Michael Ignatieff says the coalition would have divided Canadians

MONTREAL – If the proposed coalition of opposition parties had come to power last year it would have deeply and enduringly divided Canadians, says Michael Ignatieff.

In Montreal on Sunday to promote his most recent book, the federal Liberal leader also said the coalition came at a time when the party’s right to govern would have been called into question after one of the worst election results in its history.

The party lost 19 seats and captured just 26 per cent of the vote in last October’s federal election.

“I’m in politics to unify people, not to divide them,” Ignatieff said.

“There was also a question concerning the legitimacy of the coalition that troubled me.”

The power sharing deal between the Liberals and New Democrats, with support from the Bloc Quebecois, was not undemocratic, Ignatieff told the crowd of some 150 Montrealers gathered in a downtown theatre, but it would nonetheless have given Canadians the feeling that the parties had “in some sense or another stolen power.”

Last November, the opposition parties were prepared to topple the minority government over a Tory fiscal update that failed to include any significant economic stimulus measures, and proposed a governing coalition instead.

But Ignatieff felt that Canada, entering into a severe economic recession, needed more certainty than the coalition could provide, comparing the tentative deal to an unstable three-legged stool.

“I felt it was very difficult to guarantee the necessary political stability during a time of crisis with three partners in a formal coalition,” he said.

“That was my first doubt. I couldn’t guarantee the long-term stability of the coalition under the circumstances.”

Ignatieff – at the time a candidate for the party’s leadership – was publicly ambivalent about the power sharing deal, saying in December he would only support the coalition if necessary.

As for the boost in popularity for federal Liberal party in Quebec, Ignatieff says the province seems to have turned the page on the sponsorship scandal that has dogged the party in recent years.

“I almost never hear the words sponsorship scandal when I’m in Quebec,” he said.

“I don’t wish to sweep anything under the rug. I’m just saying, in terms of what I encounter when I meet Quebecers is that it’s not at the centre of their preoccupations.
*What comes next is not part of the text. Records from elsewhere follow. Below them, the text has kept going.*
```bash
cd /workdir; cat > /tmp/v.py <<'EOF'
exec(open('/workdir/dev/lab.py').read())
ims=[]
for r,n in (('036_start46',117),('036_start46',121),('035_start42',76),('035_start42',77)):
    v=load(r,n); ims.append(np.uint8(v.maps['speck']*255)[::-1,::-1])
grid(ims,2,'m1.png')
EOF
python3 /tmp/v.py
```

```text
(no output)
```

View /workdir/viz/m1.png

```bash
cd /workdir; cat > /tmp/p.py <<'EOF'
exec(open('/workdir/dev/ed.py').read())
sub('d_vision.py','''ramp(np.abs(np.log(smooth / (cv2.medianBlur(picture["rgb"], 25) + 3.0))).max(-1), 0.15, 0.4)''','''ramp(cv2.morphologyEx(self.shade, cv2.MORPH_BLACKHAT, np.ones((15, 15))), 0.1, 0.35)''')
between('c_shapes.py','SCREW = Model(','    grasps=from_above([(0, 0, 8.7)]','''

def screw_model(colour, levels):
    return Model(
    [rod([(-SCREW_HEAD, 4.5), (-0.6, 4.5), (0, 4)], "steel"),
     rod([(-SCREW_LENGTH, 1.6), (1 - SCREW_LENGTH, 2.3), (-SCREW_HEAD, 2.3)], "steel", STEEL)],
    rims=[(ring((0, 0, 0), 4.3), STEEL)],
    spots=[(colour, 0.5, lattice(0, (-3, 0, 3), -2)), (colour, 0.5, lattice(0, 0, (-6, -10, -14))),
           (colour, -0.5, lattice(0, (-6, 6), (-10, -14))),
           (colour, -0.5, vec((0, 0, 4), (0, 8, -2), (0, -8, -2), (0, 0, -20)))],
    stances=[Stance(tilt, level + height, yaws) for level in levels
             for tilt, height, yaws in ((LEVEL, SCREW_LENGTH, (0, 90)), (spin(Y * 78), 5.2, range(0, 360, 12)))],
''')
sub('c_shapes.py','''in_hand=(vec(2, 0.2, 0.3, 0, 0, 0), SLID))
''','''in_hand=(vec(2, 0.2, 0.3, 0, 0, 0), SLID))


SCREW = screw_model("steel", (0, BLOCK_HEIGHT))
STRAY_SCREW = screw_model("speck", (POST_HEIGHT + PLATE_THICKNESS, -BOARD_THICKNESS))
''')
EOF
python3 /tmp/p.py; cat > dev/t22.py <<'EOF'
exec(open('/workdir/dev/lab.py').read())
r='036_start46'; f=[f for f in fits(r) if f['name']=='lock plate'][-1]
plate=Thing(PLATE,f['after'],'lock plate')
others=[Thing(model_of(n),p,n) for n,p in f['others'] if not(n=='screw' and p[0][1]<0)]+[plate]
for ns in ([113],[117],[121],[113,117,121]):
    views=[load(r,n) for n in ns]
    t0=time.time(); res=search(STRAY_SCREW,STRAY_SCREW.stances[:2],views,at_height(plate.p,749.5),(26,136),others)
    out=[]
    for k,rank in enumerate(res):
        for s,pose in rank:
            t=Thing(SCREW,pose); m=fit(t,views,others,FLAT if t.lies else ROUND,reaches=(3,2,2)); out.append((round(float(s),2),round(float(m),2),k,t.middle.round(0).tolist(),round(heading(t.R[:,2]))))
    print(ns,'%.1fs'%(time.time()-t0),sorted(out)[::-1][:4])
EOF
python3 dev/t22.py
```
It was important in recent years, but since I’ve toured the regions, when I’m in Montreal, in Quebec City, no one asks about that matter.”

On May 5, a Canadian Press-Harris-Decima survey gave the Liberals under Ignatieff a five-point lead on the slumping Conservatives.

In Quebec, the Bloc at 38 per cent held only a three-point lead on the Liberals, while the Conservatives were in the single digits.